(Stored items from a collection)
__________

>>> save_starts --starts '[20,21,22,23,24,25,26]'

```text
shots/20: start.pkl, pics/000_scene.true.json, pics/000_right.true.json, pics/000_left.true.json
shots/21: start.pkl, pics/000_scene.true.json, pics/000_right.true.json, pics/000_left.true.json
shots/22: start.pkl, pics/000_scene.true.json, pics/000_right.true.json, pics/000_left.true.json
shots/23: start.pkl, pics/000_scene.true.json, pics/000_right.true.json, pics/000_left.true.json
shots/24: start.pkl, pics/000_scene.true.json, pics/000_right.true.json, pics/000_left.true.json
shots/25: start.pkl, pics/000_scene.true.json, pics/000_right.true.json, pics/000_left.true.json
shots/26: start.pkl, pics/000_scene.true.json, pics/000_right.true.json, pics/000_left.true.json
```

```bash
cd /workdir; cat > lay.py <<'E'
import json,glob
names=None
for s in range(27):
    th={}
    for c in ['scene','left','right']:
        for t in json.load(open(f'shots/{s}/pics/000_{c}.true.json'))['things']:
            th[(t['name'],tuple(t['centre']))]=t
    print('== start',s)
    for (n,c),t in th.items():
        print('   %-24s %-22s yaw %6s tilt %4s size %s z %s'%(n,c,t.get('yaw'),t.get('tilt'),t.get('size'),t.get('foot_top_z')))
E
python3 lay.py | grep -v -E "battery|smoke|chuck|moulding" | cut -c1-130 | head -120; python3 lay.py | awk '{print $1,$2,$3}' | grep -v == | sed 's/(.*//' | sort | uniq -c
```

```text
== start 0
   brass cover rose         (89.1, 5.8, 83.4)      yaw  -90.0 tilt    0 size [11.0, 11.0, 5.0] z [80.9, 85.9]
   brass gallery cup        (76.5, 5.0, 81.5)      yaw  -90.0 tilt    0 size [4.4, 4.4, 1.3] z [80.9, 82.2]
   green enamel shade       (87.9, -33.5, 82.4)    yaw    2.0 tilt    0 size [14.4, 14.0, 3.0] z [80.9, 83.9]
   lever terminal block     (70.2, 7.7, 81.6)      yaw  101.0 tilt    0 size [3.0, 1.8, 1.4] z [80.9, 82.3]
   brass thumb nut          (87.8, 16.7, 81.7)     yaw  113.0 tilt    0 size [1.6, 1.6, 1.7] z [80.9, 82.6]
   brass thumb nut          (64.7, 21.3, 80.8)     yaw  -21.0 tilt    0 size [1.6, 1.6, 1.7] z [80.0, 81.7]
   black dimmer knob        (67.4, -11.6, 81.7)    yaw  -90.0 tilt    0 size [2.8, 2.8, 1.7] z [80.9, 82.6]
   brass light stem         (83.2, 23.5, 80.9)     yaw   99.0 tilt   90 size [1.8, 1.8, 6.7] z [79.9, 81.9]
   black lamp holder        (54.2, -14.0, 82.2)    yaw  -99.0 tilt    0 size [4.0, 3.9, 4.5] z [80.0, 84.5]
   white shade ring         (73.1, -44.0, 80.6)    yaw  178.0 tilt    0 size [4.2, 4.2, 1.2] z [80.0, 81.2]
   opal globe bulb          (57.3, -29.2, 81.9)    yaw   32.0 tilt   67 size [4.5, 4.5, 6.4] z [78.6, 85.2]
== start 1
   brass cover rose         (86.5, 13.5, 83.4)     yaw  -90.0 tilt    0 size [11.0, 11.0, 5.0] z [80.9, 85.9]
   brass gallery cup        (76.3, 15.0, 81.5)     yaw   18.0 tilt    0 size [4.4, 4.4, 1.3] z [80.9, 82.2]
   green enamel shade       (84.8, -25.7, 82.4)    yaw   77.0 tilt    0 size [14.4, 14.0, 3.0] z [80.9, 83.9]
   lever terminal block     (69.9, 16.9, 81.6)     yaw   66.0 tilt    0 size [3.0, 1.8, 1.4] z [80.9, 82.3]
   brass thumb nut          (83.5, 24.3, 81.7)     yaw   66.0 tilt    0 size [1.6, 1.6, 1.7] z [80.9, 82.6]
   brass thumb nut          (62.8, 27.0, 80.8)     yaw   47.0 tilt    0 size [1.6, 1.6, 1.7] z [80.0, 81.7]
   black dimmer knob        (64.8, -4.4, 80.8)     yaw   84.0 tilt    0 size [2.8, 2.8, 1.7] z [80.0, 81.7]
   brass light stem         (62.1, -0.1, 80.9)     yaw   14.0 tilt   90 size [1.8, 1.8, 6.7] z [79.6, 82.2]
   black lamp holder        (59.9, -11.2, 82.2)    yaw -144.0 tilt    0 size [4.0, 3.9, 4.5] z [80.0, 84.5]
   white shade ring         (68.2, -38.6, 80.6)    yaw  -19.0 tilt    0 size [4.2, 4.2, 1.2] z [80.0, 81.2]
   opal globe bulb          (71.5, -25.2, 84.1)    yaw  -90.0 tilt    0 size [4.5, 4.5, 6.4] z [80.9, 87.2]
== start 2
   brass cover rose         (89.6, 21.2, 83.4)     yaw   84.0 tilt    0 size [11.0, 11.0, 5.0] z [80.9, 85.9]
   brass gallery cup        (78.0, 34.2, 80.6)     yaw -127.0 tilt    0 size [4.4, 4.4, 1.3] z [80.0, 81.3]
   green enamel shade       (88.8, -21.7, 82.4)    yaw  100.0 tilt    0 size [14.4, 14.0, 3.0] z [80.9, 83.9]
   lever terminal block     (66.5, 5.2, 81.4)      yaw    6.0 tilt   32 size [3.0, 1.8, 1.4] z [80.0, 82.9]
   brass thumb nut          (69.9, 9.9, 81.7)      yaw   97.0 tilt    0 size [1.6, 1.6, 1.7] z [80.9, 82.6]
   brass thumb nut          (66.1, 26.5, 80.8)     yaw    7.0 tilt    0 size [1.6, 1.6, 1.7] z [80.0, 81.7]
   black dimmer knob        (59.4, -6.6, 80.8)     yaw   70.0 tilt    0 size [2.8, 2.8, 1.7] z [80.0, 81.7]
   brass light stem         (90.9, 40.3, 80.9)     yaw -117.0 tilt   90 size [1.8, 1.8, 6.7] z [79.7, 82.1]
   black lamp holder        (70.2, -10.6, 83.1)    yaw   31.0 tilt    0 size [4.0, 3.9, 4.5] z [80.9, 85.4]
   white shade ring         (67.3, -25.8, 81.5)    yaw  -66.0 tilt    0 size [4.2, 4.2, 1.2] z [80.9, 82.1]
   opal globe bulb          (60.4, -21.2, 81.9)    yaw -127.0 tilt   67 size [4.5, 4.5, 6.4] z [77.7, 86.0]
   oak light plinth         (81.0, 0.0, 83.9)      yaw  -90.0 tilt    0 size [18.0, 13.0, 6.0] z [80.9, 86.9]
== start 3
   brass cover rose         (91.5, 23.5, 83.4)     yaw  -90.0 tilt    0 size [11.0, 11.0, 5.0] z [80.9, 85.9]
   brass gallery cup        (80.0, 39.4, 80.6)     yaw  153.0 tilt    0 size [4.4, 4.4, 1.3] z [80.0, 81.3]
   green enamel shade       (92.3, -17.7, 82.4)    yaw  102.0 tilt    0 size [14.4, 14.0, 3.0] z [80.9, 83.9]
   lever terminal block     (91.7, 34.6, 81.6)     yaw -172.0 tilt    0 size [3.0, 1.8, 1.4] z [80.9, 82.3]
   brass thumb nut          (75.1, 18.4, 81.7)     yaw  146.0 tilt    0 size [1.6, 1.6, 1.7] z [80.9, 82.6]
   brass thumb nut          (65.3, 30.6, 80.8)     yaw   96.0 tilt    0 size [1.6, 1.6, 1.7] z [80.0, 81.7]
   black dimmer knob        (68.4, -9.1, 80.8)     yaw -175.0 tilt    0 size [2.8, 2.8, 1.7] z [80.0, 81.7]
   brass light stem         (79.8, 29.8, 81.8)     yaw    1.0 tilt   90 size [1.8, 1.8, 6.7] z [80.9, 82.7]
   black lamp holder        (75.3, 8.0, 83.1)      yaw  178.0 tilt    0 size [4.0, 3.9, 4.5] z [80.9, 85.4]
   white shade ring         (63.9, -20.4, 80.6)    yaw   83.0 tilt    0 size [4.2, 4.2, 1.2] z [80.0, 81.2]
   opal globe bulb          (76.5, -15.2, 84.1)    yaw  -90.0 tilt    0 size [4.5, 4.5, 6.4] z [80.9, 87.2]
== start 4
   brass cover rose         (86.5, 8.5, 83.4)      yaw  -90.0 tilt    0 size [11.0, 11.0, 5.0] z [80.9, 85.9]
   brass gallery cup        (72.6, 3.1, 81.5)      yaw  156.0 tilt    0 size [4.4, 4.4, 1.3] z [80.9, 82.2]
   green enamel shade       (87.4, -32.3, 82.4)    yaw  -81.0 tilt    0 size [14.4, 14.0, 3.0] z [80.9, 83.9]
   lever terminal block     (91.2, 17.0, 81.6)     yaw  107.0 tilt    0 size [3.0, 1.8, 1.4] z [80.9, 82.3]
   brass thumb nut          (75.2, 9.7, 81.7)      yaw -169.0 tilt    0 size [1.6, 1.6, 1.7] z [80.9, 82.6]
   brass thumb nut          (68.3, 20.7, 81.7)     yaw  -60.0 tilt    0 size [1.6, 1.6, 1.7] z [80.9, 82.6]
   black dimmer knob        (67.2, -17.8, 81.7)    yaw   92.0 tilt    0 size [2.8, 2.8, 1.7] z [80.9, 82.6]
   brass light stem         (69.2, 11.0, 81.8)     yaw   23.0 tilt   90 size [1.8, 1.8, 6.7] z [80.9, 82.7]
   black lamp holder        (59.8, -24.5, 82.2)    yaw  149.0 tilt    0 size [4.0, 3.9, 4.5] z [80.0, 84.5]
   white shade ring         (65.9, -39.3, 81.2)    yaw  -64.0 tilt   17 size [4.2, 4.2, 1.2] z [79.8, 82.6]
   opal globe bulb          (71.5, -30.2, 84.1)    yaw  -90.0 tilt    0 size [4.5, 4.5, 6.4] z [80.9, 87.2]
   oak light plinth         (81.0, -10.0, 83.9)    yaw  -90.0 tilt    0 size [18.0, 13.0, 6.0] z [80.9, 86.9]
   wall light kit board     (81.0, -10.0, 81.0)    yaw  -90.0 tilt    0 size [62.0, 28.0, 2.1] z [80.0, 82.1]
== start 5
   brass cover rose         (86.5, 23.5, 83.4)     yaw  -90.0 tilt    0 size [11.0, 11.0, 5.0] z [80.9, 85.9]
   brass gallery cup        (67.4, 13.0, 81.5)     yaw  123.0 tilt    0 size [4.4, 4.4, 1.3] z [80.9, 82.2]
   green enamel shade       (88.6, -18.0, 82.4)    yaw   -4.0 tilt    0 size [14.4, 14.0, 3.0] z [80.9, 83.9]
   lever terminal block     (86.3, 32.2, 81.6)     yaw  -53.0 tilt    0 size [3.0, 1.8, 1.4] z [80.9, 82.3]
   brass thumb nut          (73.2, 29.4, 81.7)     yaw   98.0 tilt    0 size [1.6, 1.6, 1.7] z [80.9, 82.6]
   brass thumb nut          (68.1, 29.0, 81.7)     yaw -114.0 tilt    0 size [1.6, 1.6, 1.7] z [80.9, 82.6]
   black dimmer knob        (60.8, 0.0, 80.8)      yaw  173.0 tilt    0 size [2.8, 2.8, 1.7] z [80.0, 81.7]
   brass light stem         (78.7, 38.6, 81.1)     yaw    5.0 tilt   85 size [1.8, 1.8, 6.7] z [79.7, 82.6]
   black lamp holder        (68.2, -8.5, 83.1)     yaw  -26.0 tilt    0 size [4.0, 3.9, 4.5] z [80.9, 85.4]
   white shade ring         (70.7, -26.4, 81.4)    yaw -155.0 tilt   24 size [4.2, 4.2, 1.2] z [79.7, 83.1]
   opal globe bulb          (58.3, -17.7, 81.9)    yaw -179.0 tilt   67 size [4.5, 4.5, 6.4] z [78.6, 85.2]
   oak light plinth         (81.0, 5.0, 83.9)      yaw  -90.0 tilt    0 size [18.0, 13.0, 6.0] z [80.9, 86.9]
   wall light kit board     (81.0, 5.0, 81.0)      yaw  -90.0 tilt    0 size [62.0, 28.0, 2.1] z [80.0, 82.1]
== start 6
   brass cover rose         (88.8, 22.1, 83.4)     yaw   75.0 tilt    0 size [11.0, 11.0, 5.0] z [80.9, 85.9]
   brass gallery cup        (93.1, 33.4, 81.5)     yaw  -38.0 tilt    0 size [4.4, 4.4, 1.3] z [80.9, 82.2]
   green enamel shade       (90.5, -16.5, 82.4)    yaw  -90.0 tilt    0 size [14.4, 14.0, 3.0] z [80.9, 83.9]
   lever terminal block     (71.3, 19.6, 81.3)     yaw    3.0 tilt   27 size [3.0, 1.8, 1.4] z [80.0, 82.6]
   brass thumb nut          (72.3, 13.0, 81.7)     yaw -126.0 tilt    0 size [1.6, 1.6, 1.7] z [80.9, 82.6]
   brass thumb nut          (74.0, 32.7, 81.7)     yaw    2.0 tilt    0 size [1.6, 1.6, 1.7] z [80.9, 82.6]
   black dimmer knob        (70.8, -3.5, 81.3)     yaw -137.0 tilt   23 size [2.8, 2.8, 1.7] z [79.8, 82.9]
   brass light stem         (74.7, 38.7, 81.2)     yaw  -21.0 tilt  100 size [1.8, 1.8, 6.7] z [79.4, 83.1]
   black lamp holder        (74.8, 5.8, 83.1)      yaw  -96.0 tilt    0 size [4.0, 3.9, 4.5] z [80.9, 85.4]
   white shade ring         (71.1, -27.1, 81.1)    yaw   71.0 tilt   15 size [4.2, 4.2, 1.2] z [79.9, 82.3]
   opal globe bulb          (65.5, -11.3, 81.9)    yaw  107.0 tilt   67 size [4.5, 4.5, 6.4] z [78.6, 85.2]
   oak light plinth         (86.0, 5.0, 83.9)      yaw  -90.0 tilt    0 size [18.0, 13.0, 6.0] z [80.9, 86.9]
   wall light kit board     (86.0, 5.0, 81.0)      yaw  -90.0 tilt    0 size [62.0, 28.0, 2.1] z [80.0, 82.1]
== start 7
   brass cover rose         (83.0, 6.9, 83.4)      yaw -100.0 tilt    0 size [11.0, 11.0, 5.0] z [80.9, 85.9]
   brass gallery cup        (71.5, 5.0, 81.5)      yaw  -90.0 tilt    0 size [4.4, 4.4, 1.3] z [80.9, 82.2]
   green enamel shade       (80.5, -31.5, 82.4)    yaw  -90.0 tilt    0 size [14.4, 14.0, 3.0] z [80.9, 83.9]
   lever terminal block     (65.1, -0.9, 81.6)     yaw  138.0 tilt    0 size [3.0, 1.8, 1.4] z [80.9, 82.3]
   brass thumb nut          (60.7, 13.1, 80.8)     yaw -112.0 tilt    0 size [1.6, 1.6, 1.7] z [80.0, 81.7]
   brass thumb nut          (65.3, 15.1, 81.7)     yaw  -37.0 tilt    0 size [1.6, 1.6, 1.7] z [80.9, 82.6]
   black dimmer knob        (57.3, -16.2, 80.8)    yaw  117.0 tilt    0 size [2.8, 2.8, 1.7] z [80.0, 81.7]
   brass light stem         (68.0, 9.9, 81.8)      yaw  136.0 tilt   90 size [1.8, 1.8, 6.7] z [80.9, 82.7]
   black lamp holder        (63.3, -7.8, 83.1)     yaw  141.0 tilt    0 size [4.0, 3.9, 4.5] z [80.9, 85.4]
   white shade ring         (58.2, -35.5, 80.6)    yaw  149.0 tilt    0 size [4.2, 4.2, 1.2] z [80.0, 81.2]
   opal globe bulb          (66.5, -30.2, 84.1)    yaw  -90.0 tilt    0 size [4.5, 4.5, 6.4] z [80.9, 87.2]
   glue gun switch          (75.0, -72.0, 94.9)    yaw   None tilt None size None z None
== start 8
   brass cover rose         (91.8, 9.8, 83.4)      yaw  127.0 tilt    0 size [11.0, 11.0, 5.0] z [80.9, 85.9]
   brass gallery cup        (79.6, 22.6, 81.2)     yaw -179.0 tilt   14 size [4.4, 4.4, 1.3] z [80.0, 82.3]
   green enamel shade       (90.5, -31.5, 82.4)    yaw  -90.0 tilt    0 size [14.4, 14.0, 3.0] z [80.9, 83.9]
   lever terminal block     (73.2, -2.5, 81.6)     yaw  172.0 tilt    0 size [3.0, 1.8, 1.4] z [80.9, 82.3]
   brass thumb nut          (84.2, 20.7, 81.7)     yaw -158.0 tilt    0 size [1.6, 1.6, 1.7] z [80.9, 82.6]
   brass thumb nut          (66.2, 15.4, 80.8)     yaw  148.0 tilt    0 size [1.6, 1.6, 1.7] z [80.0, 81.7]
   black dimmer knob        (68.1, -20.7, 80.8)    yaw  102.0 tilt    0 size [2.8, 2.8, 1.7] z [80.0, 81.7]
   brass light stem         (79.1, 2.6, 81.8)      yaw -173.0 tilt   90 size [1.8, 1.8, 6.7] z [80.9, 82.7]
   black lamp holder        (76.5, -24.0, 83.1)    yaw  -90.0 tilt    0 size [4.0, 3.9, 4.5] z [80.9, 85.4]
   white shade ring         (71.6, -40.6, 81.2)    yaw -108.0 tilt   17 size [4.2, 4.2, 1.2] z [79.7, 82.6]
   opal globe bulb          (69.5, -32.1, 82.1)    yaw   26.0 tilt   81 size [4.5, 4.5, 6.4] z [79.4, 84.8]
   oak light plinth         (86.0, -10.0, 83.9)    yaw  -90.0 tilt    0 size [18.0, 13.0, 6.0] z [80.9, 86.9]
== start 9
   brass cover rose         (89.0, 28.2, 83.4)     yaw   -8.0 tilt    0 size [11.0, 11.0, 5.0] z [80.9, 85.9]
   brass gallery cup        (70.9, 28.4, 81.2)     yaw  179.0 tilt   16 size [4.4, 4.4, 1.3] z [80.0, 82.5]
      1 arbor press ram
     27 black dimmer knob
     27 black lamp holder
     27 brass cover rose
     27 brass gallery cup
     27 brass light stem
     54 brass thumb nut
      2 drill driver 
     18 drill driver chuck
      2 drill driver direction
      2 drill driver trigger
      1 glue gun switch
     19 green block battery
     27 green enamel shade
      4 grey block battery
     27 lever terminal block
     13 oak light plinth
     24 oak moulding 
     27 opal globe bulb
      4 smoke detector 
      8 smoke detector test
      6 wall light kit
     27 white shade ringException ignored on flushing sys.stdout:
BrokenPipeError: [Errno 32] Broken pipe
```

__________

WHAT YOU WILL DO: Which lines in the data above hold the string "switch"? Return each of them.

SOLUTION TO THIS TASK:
   glue gun switch          (75.0, -72.0, 94.9)    yaw   None tilt None size None z None
      1 glue gun switch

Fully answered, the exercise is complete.